Quien haya leído al menos uno de los libros de Vargas Llosa sabe que sus novelas, cuentos, ensayos y obras de teatro generan incomodidad en los lectores. Leerlo es una experiencia agridulce, dolorosa y gratificante al mismo tiempo porque los hechos nos obligan a cuestionar el proceder de los personajes, a analizar cómo algunos hombres logran imponerse sobre otros. ¿Quién que haya pasado por esas líneas no ha odiado y querido al Arpista, a Zavalita, a Fonchito? ¿Quién no desea y aborrece al mismo tiempo a la niña mala, a Agustín Cabral? ¿Quién puede decir si Pedro Camacho es un loco o un genio?

Una vez picados de esa víbora, comenzamos a ver la vida como si fuese una de esas novelas. Probablemente sin que lo deseáramos, don Mario nos ha enseñado a captar la vida por la parte visible y también por la de atrás, por las costuras, por el andamiaje que el poder construye. Y con ese método nos ha enseñado a cuestionar todo. Hasta a nosotros mismos.

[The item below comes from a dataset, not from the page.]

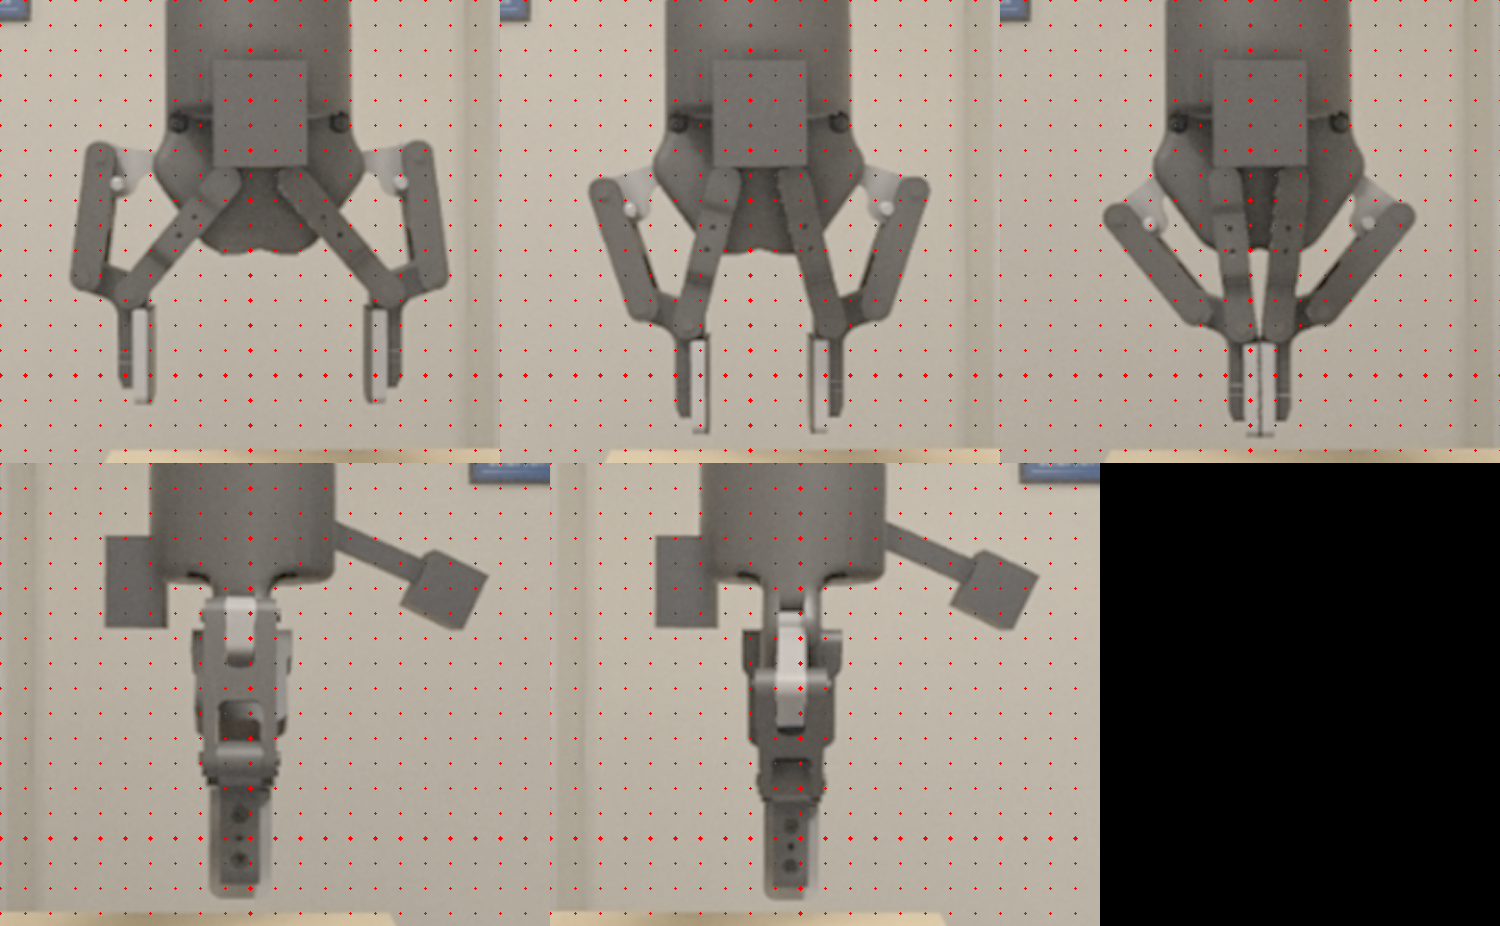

He comentado en este mismo espacio varias novelas de don Mario: Conversación en la Catedral, la Ciudad y Los Perros, La Casa Verde, Las Travesuras de la Niña Mala, El Paraíso en la Otra Esquina… quizá más que ninguna, esta última ejemplifica cómo provoca don Mario la saludable incomodidad a la que me refiero.

En esa novela, Vargas Llosa reconstruye la vida de Gauguin y de su bisabuela, la activista Flora Tristán. Más que intentar una biografía novelada, Vargas Llosa rescata las ideas, obsesiones e inquietudes que marcaron la vida de los dos personajes. Con concepciones drásticamente distintas de la vida, Gauguin y Tristán ofrecen un contrapunto que hace inevitable que el lector mastique y mastique la pregunta que sugiere la contraportada: ¿Dónde está el paraíso? ¿En la construcción de una sociedad igualitaria o en la vuelta al mundo primitivo?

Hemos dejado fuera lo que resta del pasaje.